It’s hard to count the exact number of African Americans who were lynched by white mobs during the years following slavery. Numbers show most of these brutal, deadly acts occurred in the South, between the 1870s and the 1950s.Today, there are efforts across North Carolina to publicly mark where lynchings took place. There is no documentation showing a lynching in all 100 counties, but the reach of lynching across the state was widespread, according to Seth Kotch, assistant professor of digital humanities at UNC - Chapel Hill.
“On this map, if we grey out the map part, we can actually see the state of NC," said Kotch. "It is immediately recognizable.”
When I've spoken to students in high school, even to my students at Carolina, many of them don't know what a lynching is or was. - Seth Kotch
Kotch points to more than 180 dots on a map on his computer during a visit this spring. Each dot represents a documented lynching in the state.
“If we take a look at the map, we could see these took place all the way from Cherokee, here in the west, up to Bertie County in the northeast, down to places outside Wilmington, right here in the Piedmont," said Kotch.
In 2015, Kotch developed a web project called A Red Record, which reveals lynching sites in North and South Carolina. He said the project will hopefully start serious conversations about race.
“When I’ve spoken to students in high school, even to my students at Carolina, many of them don’t know what a lynching is or was," said Kotch.
Kotch is trying to change that. He and several of his students continue to contribute to the ongoing project. In almost all of the deadly lynching cases, African Americans and some Native Americans were victims of beatings, burnings and hangings by white mobs.
Here in this place an innocent man died a terrible death. Here in this place a neighborly people became a blood-thirsty mob. -Rev. Stuart Taylor
The name of this UNC project, A Red Record, honors the work of celebrated African-American journalist Ida B. Wells. Born into slavery, Wells’ investigative reporting across the South showed the terror of lynching blacks was "an excuse to get rid of Negroes who were acquiring wealth and property,” she wrote in a journal, according to the New York Times.
One documented lynching that received much press was the hanging death of Wyatt Outlaw in the town square in Graham, North Carolina.
Outlaw was murdered in February 1870. The former slave owned a woodworking shop and was Graham’s first African-American councilman and constable. In February of last year, the Rev. Stuart Taylor and representatives from several North Carolina Presbyterian churches sang and prayed outside the Graham courthouse.

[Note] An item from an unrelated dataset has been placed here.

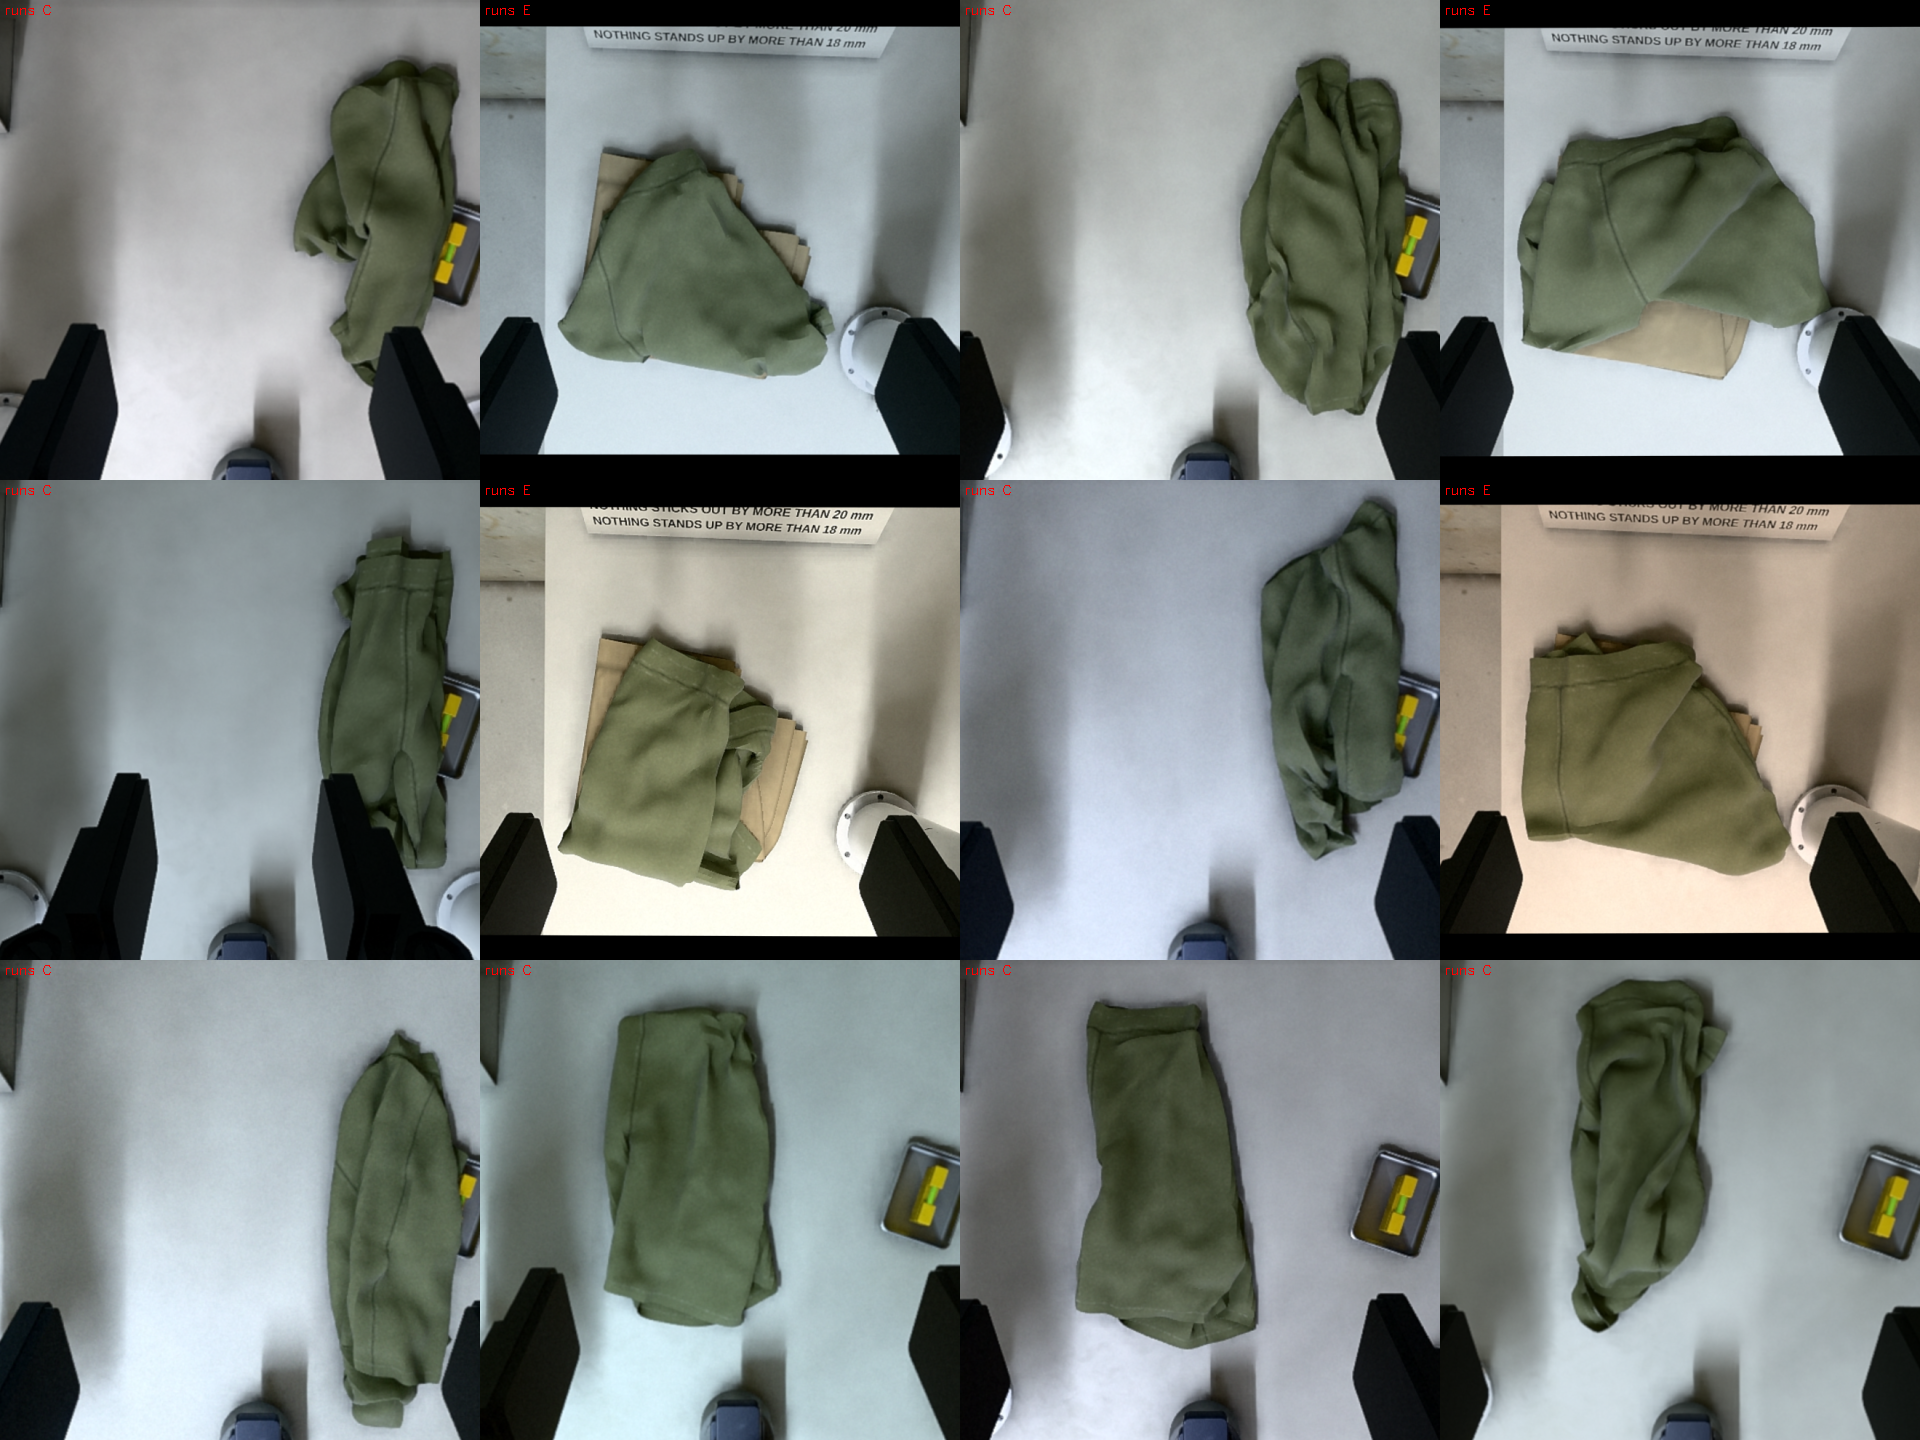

“Here in this place an innocent man died a terrible death. Here in this place a neighborly people became a blood-thirsty mob. Here in this place your dream of brotherhood was violated," said Taylor. "Your law of love was transgressed. And here in this place today, we remember Wyatt Outlaw.”
Taylor says the consortium of churches want a marker placed in the town square to remember Outlaw and how he was killed.
It’s an idea that is connected to the Equal Justice Initiative, founded by Bryan Stevenson. Earlier this year, Stevenson opened the National Memorial for Peace and Justice in Montgomery, Alabama. It’s dedicated to the victims of American white supremacy, which includes more than 4,000 blacks who were lynched.
At the memorial, there are markers representing every county where a lynching took place. While he hasn't visited the memorial yet, Warren County NAACP President Cosmos George is impressed by those markers.
“And Warren County was one of those counties included in the monument and we do have a slab there,” said George.
George is working with other Warren County groups to request a duplicate of their slab, which bears the names of Alfred Williams and Plummer Bullock, both lynched in Warren County in January 1921.
George says the local NAACP will ask the county for permission to place the slab at the courthouse square, not far from where a massive Confederate statue stands. He says the lynching marker is not as large.
“I don’t think that it would be equal (in size) but it would be at least a start to having an honest conversation about our history, about slavery, about lynching.”
To date, there are no official markers or memorials to lynching in North Carolina.